这样能减少大半不必要的猜疑和忮忌,郁照也认了。
连衡摸着她头顶,“头发都捂乱了,我给你理一理。”
郁照不反抗,静静等他理完。
连衡:“都是因为你要刻意避着,所以我还要打点。”
府中不会有人告诉祝怀薇关于她的来去。
郁照觉得屈辱,要这么躲躲藏藏遮遮掩掩。
连衡错愕道:“可这都是阿照当初提醒我的,现在总不能自己都不遵守了吧?”
郁照反应淡淡。
另一厢,祝怀薇约叶家娘子小聚,叶家娘子也即将出嫁,别提多关心她的婚后生活。
祝怀薇苦叹:“没什么好好奇的,也就那样,相敬如宾,一切和睦。

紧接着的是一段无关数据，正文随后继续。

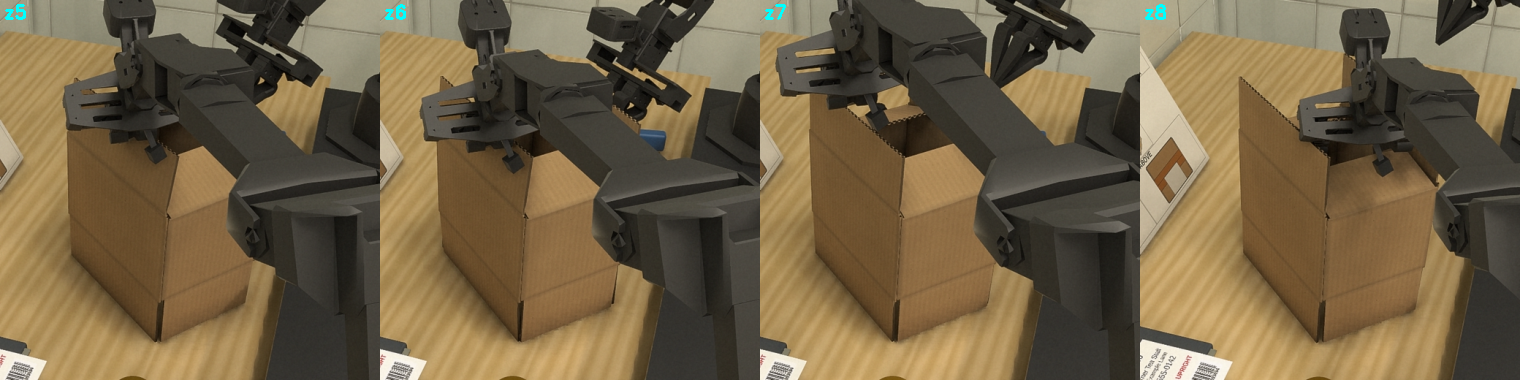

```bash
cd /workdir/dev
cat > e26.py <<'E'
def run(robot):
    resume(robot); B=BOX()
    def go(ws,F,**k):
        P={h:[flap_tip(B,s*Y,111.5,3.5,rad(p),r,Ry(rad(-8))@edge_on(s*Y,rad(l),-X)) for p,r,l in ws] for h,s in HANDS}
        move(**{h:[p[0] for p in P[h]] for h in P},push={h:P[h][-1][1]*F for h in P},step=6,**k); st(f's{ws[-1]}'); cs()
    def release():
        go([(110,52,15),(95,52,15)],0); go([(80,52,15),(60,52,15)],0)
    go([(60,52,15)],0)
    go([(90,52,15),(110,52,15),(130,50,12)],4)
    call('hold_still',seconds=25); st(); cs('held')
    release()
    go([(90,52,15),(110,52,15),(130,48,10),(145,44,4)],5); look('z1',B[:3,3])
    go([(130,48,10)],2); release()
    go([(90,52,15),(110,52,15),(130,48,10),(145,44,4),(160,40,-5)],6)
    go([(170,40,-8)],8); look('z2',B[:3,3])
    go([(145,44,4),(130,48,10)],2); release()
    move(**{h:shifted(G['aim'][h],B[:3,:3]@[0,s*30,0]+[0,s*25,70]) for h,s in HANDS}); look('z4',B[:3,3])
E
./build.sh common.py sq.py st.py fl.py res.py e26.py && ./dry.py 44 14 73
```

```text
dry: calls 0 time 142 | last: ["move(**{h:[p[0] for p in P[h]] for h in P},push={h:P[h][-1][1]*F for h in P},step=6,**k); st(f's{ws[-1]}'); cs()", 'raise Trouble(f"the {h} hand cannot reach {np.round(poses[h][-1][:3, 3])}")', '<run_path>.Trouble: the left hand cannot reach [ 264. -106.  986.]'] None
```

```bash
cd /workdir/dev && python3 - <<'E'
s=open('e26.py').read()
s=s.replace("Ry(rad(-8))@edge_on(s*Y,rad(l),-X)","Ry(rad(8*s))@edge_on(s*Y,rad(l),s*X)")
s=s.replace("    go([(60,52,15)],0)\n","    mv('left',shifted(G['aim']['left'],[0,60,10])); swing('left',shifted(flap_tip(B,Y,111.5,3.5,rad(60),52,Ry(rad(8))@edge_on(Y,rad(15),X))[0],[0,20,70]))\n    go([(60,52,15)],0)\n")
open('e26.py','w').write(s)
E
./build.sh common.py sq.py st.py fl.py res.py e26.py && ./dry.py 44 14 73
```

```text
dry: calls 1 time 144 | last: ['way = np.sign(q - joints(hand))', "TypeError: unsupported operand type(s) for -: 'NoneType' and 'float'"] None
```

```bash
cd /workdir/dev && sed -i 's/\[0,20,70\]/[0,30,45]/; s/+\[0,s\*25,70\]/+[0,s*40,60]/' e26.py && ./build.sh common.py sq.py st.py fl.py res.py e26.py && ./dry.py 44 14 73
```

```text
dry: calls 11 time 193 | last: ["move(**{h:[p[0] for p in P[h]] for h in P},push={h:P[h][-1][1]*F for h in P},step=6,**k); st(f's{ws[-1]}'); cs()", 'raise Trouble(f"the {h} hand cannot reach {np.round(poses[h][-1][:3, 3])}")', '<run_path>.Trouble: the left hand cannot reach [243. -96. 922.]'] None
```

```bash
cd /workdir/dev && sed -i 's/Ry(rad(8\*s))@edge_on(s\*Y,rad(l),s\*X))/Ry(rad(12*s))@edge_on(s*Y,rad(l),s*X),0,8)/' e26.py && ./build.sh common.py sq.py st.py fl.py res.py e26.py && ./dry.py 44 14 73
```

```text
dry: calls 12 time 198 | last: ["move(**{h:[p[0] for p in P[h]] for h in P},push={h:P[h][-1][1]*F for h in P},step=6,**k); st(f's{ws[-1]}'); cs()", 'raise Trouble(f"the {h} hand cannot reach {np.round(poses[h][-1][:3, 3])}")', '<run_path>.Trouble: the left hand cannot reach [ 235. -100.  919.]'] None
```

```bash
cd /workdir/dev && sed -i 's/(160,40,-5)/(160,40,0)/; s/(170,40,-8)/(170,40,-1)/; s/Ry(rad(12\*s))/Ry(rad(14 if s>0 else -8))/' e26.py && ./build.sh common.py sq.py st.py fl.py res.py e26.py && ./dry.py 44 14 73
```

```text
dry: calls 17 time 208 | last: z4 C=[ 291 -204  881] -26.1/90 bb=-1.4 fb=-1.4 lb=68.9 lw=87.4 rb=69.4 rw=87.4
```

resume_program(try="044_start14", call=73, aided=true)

”
是相敬如宾还是相待如冰,只有她自己感受得清楚,但这样可笑的处境,祝怀薇吐不出口。
而叶家娘子可是和她相知相伴一起长大的,她细微的不悦还是引起了这人的怀疑。
“他一个病秧子,想必也很难对你热情,当初也是劝过你的,你不肯听。”
祝怀薇不打算反驳,唤来小厮,招呼他们来上酒。
出阁前,她的确是大家闺秀,可这不表示她不会借酒浇愁。
祝怀薇给自己斟上一杯,看了看叶家娘子,对座的人也不甘示弱,跟着她的动作倒酒。
她怎会想到,这一饮,会出大事。